When this boss is murdered in a turf war — occasioning a gloriously surreal display of ballroom dancing at his funeral — it promotes Bin to a de facto leadership level for which he is not ready, and exposes him to attacks. There is a great martial-arts scene scene when opposing wiseguys drag Bin out of his car on a crowded street and he tries taking them all on. But just as they are about to beat him to death, Qiao takes a fateful decision. She produces the handgun that Bin had confiscated from one of his quarrelling consiglieri at the club and fires it in the air. The terrified thugs run, Qiao and Bin are both arrested and the devoted Qiao takes the rap for her boyfriend; she claims the gun belonged to her. When her Dostoevskian five-year prison sentence ends (much longer than his) she finds that life and the Chinese economy and all her old mobbed-up pals have moved on to legitimate businesses well away from her depressed hometown. And Bin himself has gone and found himself a new girlfriend. All her romantic idealism had been for nothing.

So in a spirit of revenge, she sets out to track him down — but also, more ambiguously, and desperately, to track herself down, to track down what possible future now remains for her at the bottom of the social heap in this new go-getting society. The film shows that she becomes a figure of resourcefulness, ingenuity and cunning, hanging out at a restaurant and tricking likely-looking rich male diners out of their money simply by sidling up to them and saying: “I’m her sister — she’s had a miscarriage.” There are more than enough guilty philanderers for the ploy to work at least once. And her own experience with toxic masculine disloyalty has given her a nose for playing this kind of con.

But there’s more to it than just revenge. Qiao has already taken a boat trip to the Three Gorges Dam (the subject of Jia Zhang-ke’s Golden-Lion-winning 2008 film Still Life) and pondered the fact that this is about to obliterate most of the buildings on the landscape. Later has a deeply weird epiphanic experience: a kind of sci-fi transcendence. A talkative chancer on a train tries chatting her up with a ridiculous line about offering her a job in the research unit he runs for investigating UFO sightings. Qiao claims that she has had just such a vision; each knows the other is lying. But there is a kind of passionate or compassionate spark between them, at least here is some romance, some escape, some direction in this fantasy. And then Qiao genuinely does appear to have a cosmic revelation which is to guide her, obscurely, back to Bin, allowing her to bring him home to the shabby little no-horse town they started out in. It’s where they once gazed at an extinct volcano on the skyline and Qiao pondered something she once read — that volcanic ash is the brightest shade of white, because something that burns at such a high temperature has to be pure.

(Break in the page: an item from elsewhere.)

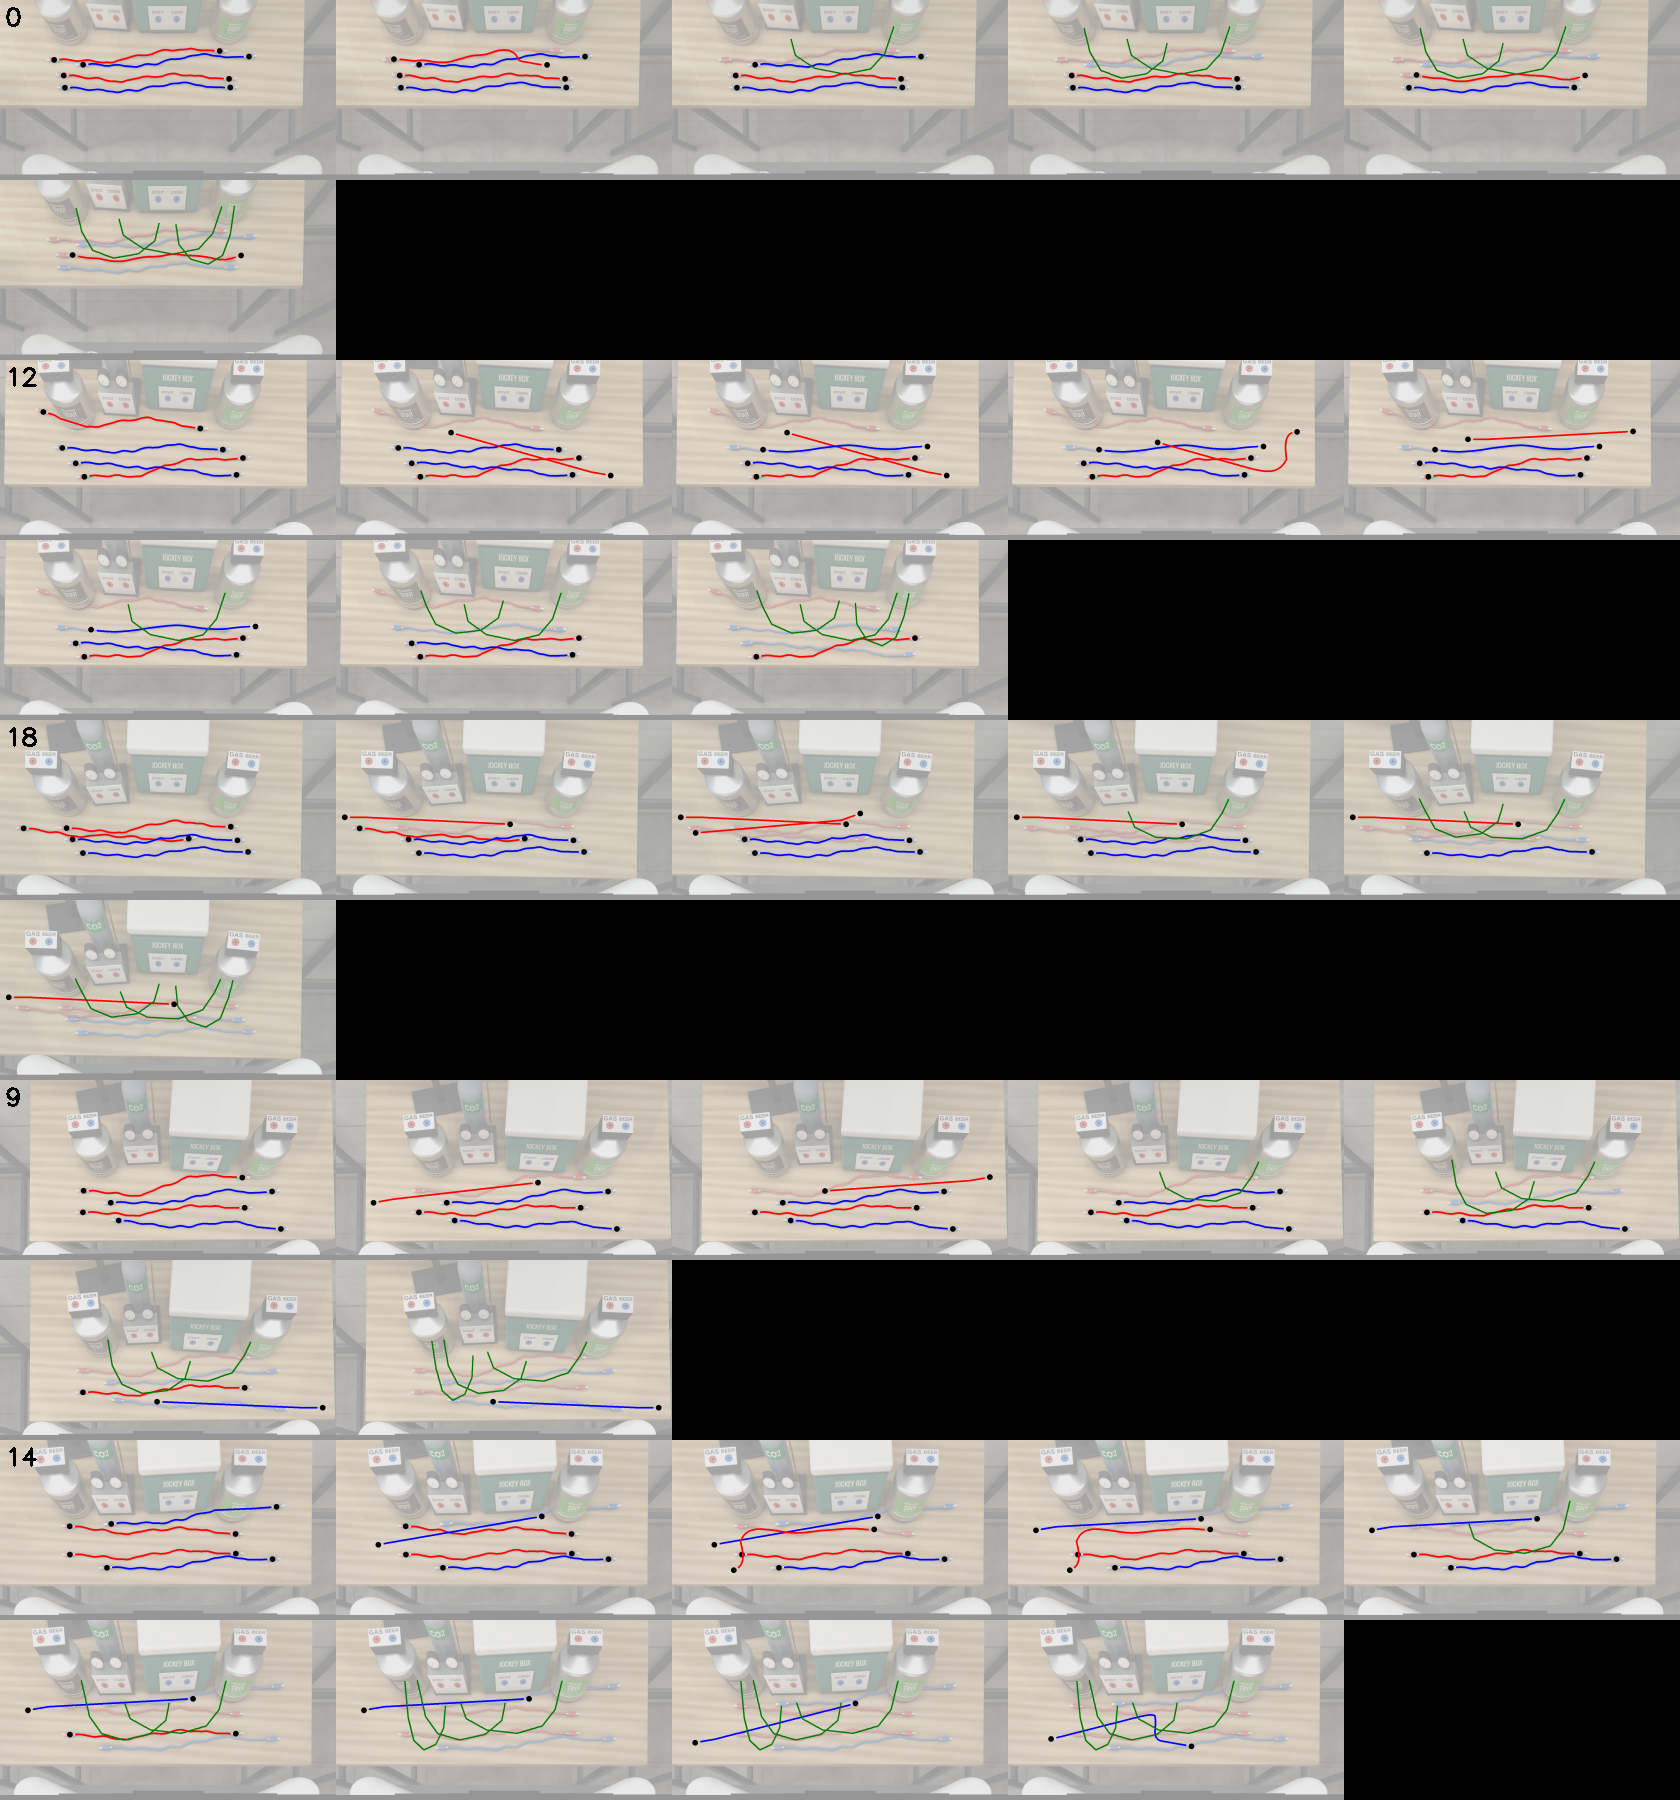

And have Bin and Qiao been burned and tempered and purified by life’s fire? Not quite. They seem to be an ashy, mucky grey. Their life together in this final act has a kind of tragic melancholy. Hard-drinking, hard-living Bin is now a stroke survivor using a wheelchair — a greatly reduced figure, like a malevolent version of Mr Rochester in Jane Eyre, but quite without the redemptive experience of love. Qiao herself is older, almost an old woman, but strong, self-reliant, almost a jianghu gang boss on her own account and unburdened by illusions and desires. What does the ending of Ash Is Purest White mean — and what does its middle or beginning mean? I’m not sure. It feels like a gripping parable for the vanity of human wishes, and another impassioned portrait of national malaise.